S=load('datasets'); % read as a struct; can handle variable names that way programmatically
N=max(structfun(@numel,S)); % find longest vector
S=structfun(@(v)[v;nan(N-numel(v),1)],S,'uni',0); % and pad to that size
experiment=contains(fieldnames(S),'c_')+1; % set the experiment number from "c" id in name
experiment=cell2mat(arrayfun(@(e)repmat(e,N,1),experiment,'uni',0));
type=startsWith(fieldnames(S),'g2'); % and the cell type
type=cell2mat(arrayfun(@(t)repmat(t,N,1),type,'uni',0));
type=categorical(type,unique(type),{'labile','stable'});
class=extractAfter(fieldnames(S),'_'); % and the classification
class=arrayfun(@(c)repmat(c,N,1),class,'uni',0);
class=categorical(cat(1,class{:}));
observation=cell2mat(cellfun(@(f)S.(f),fieldnames(S),'uni',0));
tData=table(experiment,type,class,observation); % and turn into a table
head(tData)
experiment type class observation __________ ______ ______ ___________ 1 labile acidic 11.597 1 labile acidic 11.94 1 labile acidic 11.028 1 labile acidic 11.753 1 labile acidic 11.864 1 labile acidic 12.079 1 labile acidic 11.26 1 labile acidic 12.181
groupsummary(tData,{'experiment','type','class'},'all')
ans = 20x16 table
experiment type class GroupCount mean_observation sum_observation min_observation max_observation range_observation median_observation mode_observation var_observation std_observation nummissing_observation nnz_observation numunique_observation __________ ______ _________ __________ ________________ _______________ _______________ _______________ _________________ __________________ ________________ _______________ _______________ ______________________ _______________ _____________________ 1 labile acidic 245 11.954 2881 8.4507 14.444 5.9937 12.024 11.824 0.72844 0.85349 4 241 198 1 labile aliphatic 245 28.582 6888.3 25.2 33.712 8.5121 28.571 26.052 3.3274 1.8241 4 241 214 1 labile charged 245 26.751 6447.1 22.177 31.434 9.2576 26.679 26.253 1.981 1.4075 4 241 206 1 labile npolar 245 54.873 13224 51.073 59.557 8.4844 54.902 55.4 1.6953 1.302 4 241 203 1 labile polar 245 45.122 10874 40.443 48.927 8.4844 45.098 44.6 1.7028 1.3049 4 241 203 1 stable acidic 245 11.475 2811.5 8.2 14.112 5.9119 11.569 11.776 1.0054 1.0027 0 245 208 1 stable aliphatic 245 29.657 7265.9 25.528 34.898 9.3701 29.762 27.6 2.9134 1.7069 0 245 226 1 stable charged 245 26.079 6389.3 21.792 29.803 8.0103 26.052 25.149 2.3286 1.526 0 245 220 1 stable npolar 245 55.621 13627 51.196 60.196 8.9999 55.666 55.709 3.1817 1.7837 0 245 227 1 stable polar 245 44.379 10873 39.804 48.804 8.9999 44.334 44.291 3.1829 1.7841 0 245 227 2 labile acidic 245 11.78 1354.6 8.4507 13.878 5.4276 11.753 12.5 0.70648 0.84052 130 115 110 2 labile aliphatic 245 28.717 3302.5 25.421 33.531 8.11 28.63 27.921 2.868 1.6935 130 115 109 2 labile charged 245 26.503 3047.9 22.485 30.303 7.8178 26.471 25.941 1.972 1.4043 130 115 111 2 labile npolar 245 54.979 6322.6 52.523 59.557 7.034 54.91 54.028 1.7804 1.3343 130 115 111 2 labile polar 245 45.021 5177.4 40.443 47.477 7.034 45.09 43.843 1.7804 1.3343 130 115 111 2 stable acidic 245 11.292 1795.4 8.2 14.111 5.9115 11.446 9.5918 1.023 1.0115 86 159 143
Removing metadata from variable names and converting to a table makes further analyses much simpler and also is easier to present the data...

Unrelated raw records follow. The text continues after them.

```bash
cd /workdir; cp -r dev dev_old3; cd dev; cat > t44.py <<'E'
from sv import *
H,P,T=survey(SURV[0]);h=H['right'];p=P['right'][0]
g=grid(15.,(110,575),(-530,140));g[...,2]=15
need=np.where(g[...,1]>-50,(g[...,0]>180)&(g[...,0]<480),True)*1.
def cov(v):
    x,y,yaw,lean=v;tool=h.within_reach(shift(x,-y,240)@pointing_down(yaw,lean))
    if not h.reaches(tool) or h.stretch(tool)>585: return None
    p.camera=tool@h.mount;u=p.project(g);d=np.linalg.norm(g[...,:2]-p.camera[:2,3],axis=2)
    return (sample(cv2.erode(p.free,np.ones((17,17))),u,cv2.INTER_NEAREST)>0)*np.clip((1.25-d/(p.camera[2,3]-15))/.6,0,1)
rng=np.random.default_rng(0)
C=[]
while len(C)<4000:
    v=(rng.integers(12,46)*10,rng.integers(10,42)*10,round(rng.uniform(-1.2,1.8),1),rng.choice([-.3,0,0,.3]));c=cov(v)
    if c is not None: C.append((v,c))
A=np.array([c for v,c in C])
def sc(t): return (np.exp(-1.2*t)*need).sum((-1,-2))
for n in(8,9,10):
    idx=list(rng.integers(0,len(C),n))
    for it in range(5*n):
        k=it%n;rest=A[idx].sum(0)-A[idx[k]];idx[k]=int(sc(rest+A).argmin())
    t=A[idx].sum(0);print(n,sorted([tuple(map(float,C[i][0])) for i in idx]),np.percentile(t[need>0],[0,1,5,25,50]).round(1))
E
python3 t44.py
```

As for the boxplots, within the vectors, the previous code would work just fine; with the above table, varfun with the grouping variables would work as well.
For the prior result, then
j=0;
for e=unique(tData.experiment).'
ix=tData.experiment==e;
for c=categories(tData.class).'
j=j+1;
hAx=subplot(2,5,j);
iy=ix & tData.class==c;
boxplot(tData.observation(iy),tData.type(iy))
hAx.XAxis.TickLabelRotation=0;
end
end
looks about right with the same issue that the online platform does something funky with the first axes on each row.
Again, the above makes the previous presumption that you wanted all of them in one figure...
ADDENDUM
Nota Bene: the orientation of the vectors in the for...end loops; MATLAB iterates over the items in the list by column, so must ensure those are row vectors--hence the transpose.
ADDENDUM SECOND
"the previous still is correct for the one vector case,"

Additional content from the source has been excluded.